La cinta, que se deja ver con agrado sin llegar a ser ninguna obra maestra, gira en torno a una serie de cuestiones que me resultaron sumamente interesantes y sobre algunas de las cuales no descarto hacer una pequeña disertación en próximos posts.
Con todo, lo que más quedó dando vueltas en mi cabeza tras encenderse las luces fue una frase pronunciada por Miguel Rellán —ese actor que convierte en pura humanidad cualquier personaje que interpreta—. Desgraciadamente, mi memoria de pez no me permite recordar palabra por palabra la frase exacta, pero venía a decir que, en su ya larguísima vida, había descubierto que las personas no se dividen en blancas o negras, hombres o mujeres, heterosexuales u homosexuales, de derechas o de izquierdas, o entre inmigrantes y nacionales. Que la única división que realmente importa es la que separa a los seres humanos en buenos y malos.

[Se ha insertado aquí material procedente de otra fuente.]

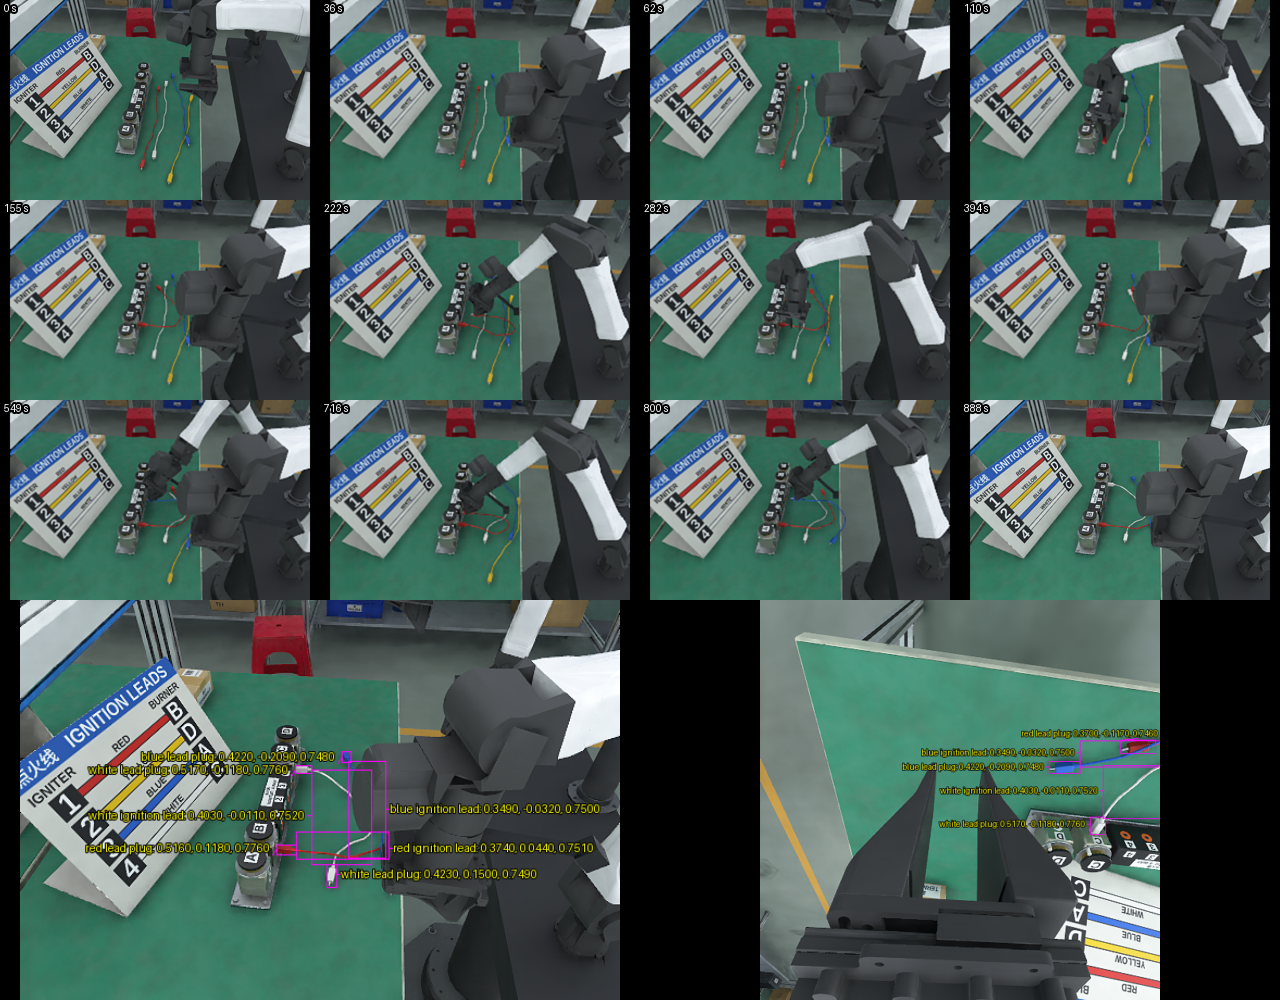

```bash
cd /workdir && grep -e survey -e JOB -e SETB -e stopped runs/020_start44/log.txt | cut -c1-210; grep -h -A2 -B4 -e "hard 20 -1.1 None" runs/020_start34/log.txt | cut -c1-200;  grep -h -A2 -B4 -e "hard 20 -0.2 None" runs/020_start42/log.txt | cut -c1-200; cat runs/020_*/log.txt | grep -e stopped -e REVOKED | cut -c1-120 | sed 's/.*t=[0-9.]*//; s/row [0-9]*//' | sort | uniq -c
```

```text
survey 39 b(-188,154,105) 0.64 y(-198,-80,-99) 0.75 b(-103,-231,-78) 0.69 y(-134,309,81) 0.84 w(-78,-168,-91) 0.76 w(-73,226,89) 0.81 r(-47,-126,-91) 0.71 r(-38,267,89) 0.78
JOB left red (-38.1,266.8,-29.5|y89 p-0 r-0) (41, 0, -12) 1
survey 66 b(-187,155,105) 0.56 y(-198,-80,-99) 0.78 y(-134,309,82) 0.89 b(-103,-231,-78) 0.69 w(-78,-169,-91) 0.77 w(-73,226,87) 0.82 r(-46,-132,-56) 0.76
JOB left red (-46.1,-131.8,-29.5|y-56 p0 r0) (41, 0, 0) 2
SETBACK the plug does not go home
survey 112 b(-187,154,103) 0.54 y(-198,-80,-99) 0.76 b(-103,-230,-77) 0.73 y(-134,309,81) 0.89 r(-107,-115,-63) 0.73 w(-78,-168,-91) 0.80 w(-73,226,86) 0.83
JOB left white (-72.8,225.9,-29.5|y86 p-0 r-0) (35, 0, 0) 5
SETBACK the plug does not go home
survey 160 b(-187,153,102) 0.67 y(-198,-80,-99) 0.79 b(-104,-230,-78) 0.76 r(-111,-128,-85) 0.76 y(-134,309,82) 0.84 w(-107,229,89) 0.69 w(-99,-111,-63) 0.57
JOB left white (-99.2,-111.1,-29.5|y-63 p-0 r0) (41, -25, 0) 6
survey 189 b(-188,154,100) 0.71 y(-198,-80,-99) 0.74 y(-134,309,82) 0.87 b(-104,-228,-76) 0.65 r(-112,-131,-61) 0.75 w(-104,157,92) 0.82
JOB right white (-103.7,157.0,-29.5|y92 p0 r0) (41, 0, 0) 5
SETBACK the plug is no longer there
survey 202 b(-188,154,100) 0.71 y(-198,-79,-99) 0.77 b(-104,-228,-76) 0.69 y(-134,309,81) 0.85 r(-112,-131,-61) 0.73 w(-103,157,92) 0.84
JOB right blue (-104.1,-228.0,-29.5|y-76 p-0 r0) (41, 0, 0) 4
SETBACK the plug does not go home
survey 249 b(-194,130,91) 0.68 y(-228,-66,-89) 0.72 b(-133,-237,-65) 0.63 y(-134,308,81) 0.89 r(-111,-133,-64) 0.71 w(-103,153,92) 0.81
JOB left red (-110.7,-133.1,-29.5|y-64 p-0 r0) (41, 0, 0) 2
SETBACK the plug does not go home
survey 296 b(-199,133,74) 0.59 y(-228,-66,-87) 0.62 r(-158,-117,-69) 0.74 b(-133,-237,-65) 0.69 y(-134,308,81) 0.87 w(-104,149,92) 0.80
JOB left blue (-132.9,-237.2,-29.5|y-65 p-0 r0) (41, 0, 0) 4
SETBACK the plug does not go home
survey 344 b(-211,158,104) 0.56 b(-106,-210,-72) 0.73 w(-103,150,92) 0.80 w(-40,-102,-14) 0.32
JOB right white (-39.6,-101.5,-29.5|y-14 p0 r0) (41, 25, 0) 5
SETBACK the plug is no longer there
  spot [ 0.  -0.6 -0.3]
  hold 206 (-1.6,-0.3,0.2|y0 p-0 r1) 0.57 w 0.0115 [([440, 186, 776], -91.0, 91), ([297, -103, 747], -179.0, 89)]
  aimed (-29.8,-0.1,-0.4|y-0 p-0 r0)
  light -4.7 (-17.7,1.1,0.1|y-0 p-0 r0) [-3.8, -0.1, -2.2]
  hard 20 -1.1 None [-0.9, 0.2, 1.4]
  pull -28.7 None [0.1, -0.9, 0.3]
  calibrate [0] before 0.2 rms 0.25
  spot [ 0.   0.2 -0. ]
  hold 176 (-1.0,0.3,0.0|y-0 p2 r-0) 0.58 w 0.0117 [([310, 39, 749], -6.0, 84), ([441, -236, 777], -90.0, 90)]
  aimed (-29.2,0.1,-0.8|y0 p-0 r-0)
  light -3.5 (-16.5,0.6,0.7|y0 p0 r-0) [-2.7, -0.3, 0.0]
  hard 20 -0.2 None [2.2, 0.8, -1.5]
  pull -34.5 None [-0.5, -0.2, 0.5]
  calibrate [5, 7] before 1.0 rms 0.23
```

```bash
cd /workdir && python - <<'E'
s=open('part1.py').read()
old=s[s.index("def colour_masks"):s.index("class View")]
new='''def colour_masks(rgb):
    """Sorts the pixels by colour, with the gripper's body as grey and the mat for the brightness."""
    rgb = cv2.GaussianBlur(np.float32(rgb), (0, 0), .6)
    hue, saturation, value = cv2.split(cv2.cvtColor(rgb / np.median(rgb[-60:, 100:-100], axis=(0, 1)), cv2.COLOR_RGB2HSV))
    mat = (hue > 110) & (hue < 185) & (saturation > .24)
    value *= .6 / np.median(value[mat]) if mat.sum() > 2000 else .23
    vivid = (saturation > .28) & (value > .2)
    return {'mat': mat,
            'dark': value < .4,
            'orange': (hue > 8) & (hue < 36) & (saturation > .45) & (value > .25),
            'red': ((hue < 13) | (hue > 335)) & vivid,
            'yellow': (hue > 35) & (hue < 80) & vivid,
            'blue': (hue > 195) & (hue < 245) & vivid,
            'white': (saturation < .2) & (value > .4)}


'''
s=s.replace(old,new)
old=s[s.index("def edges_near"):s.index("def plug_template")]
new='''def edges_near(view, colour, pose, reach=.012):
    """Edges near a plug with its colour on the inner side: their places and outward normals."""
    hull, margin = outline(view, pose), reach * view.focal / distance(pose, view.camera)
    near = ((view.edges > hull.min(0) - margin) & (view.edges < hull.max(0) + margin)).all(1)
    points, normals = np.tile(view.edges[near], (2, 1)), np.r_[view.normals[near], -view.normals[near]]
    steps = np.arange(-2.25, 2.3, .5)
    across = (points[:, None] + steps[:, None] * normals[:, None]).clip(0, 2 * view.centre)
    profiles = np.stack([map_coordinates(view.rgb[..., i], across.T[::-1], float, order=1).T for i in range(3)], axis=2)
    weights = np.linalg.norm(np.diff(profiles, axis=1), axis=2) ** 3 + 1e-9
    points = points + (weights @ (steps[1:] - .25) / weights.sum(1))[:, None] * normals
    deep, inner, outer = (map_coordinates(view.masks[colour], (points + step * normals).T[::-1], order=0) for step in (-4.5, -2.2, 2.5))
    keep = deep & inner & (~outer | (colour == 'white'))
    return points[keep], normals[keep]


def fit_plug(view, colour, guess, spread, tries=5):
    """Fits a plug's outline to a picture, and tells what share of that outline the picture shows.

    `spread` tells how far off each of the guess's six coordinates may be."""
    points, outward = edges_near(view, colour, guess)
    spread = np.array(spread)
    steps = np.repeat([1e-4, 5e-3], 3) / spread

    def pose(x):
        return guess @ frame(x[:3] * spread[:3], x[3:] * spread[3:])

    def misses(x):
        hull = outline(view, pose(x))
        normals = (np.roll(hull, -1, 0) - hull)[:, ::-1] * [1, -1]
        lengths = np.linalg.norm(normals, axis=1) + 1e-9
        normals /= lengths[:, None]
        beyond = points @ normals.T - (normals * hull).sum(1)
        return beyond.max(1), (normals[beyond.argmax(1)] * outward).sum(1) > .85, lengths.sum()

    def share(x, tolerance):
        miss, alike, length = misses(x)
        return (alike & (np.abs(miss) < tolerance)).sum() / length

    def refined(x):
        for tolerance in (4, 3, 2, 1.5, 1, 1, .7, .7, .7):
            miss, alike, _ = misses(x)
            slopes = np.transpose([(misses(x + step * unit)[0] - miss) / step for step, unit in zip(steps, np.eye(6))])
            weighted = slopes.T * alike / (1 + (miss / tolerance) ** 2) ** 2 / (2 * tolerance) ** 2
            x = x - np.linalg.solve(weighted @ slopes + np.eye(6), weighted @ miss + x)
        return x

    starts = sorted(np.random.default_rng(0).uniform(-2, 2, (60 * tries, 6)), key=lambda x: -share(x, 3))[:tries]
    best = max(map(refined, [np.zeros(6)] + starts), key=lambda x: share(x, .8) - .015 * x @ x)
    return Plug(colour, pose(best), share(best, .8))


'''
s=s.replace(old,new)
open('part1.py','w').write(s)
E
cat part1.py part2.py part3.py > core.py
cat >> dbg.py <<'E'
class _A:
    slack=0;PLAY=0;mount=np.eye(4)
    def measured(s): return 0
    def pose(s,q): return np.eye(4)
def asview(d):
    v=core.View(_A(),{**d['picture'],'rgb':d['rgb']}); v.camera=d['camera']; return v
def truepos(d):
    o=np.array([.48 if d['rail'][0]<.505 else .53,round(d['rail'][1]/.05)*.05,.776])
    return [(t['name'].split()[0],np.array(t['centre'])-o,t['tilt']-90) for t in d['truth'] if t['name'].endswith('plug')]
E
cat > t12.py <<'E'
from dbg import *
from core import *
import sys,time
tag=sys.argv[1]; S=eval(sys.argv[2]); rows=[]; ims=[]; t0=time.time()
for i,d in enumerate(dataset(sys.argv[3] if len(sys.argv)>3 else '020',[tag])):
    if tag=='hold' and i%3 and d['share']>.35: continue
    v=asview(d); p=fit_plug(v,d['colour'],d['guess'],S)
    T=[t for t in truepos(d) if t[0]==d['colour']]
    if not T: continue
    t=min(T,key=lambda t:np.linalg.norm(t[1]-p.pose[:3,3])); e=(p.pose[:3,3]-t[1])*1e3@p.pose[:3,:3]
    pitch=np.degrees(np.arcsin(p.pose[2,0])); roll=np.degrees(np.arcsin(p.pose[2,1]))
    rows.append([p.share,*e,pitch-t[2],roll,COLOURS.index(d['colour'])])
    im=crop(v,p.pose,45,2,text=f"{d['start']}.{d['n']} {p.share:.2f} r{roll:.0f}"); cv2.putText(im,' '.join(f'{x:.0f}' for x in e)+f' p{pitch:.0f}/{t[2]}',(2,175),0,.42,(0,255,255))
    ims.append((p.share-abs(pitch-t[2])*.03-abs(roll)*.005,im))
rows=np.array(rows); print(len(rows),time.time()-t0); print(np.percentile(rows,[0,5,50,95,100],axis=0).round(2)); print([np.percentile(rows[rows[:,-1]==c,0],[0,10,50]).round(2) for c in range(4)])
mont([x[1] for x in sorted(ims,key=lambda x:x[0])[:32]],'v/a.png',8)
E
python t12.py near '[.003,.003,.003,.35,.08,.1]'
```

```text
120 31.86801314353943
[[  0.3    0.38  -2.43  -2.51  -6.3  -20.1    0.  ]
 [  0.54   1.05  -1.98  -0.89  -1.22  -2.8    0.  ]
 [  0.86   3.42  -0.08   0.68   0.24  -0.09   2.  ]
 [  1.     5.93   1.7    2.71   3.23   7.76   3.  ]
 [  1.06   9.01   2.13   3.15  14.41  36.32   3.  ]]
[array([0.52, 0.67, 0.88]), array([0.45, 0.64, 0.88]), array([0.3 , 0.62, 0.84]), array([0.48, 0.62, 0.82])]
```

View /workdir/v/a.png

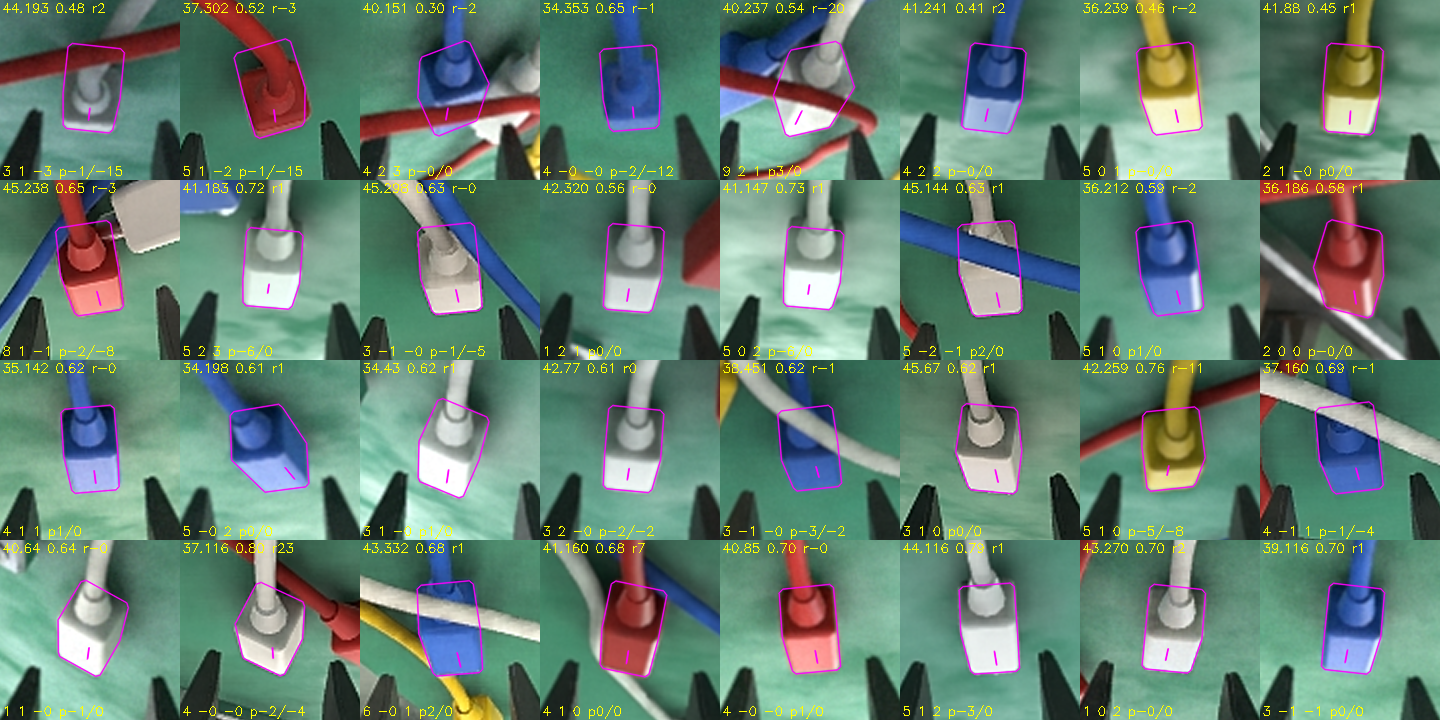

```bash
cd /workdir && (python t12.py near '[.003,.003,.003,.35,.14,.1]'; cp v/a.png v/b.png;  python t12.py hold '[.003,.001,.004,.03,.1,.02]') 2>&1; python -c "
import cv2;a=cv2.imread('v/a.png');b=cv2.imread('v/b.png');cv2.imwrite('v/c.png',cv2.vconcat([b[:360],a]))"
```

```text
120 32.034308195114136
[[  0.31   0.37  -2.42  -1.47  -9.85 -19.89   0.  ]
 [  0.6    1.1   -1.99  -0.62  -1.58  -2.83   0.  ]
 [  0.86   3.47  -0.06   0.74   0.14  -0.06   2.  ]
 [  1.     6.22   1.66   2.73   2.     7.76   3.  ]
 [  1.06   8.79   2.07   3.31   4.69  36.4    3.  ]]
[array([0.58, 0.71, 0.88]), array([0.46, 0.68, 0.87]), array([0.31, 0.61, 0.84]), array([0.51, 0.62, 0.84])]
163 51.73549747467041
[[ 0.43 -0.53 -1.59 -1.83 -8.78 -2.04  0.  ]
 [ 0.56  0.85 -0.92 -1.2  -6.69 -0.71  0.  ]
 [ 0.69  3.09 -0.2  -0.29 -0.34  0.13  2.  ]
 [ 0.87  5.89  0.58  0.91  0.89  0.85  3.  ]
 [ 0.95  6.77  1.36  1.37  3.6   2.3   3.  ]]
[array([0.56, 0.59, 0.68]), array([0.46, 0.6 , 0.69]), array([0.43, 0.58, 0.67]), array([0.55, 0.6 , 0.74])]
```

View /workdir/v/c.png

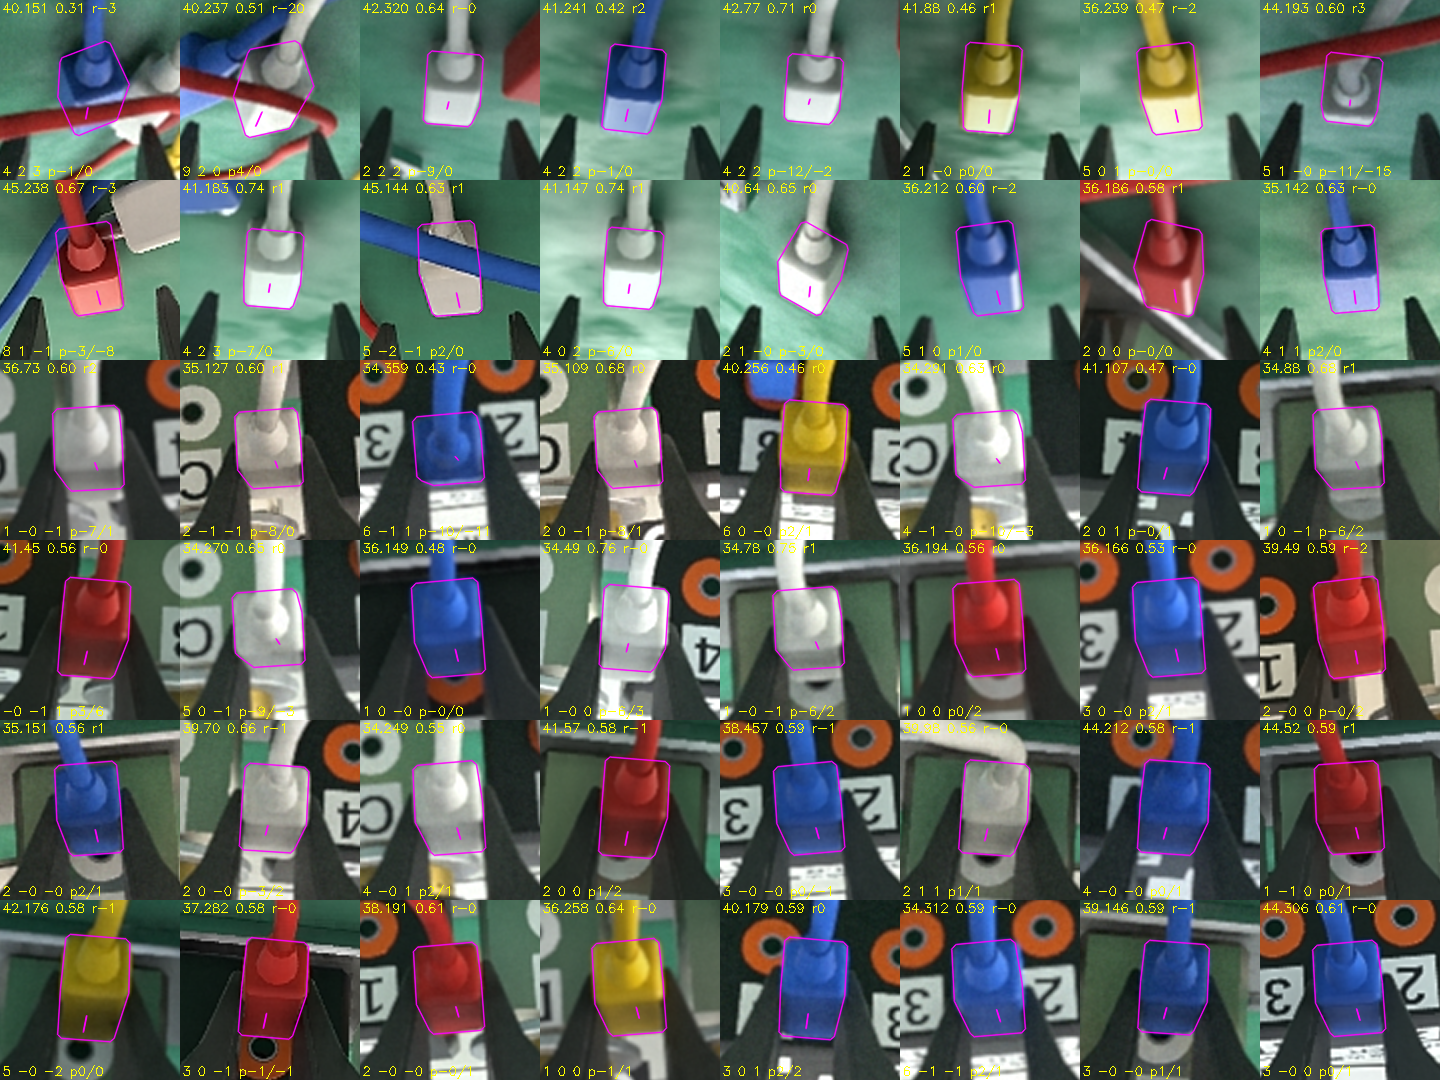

Que, dentro de los buenos, hay algunos que son buenísimos y todos los demás, simplemente buenos; del mismo modo que, entre los malos, hay unos cuantos malísimos y el resto, malos a secas. Una división que existe siempre. Por eso, la única pregunta válida a la hora de conocer a alguien, o incluso de conocernos a nosotros mismos, es si se es bueno o malo.
Creo que tiene toda la razón. Sin duda, cada cual tiene la tendencia tribal de pensar que todos los miembros de su grupo de pertenencia —ya sea ideológico, de amistad, familiar o incluso deportivo— son los buenos, mientras que los que quedan fuera son los malos. Quizá, sin necesidad de llegar a semejante maniqueísmo, solemos pensar que, al menos, la mayoría lo son.
Esta es una tendencia que, por desgracia, se ha agudizado hasta el paroxismo en los últimos años, en gran parte por la influencia de las redes sociales, que han reducido el discurso y el contraste de opiniones a un simple tuit o al pie de una imagen de Instagram. Los partidos políticos, desde hace algún tiempo, se han lanzado de cabeza a aprovechar esta circunstancia, convirtiendo el lema que, excepcionalmente, se utilizaba cada cuatro años con motivo de los comicios, en el único argumento válido en todo momento y contexto. Vivimos en el mundo del lema, de la consigna fácilmente transmisible y fácilmente digerible.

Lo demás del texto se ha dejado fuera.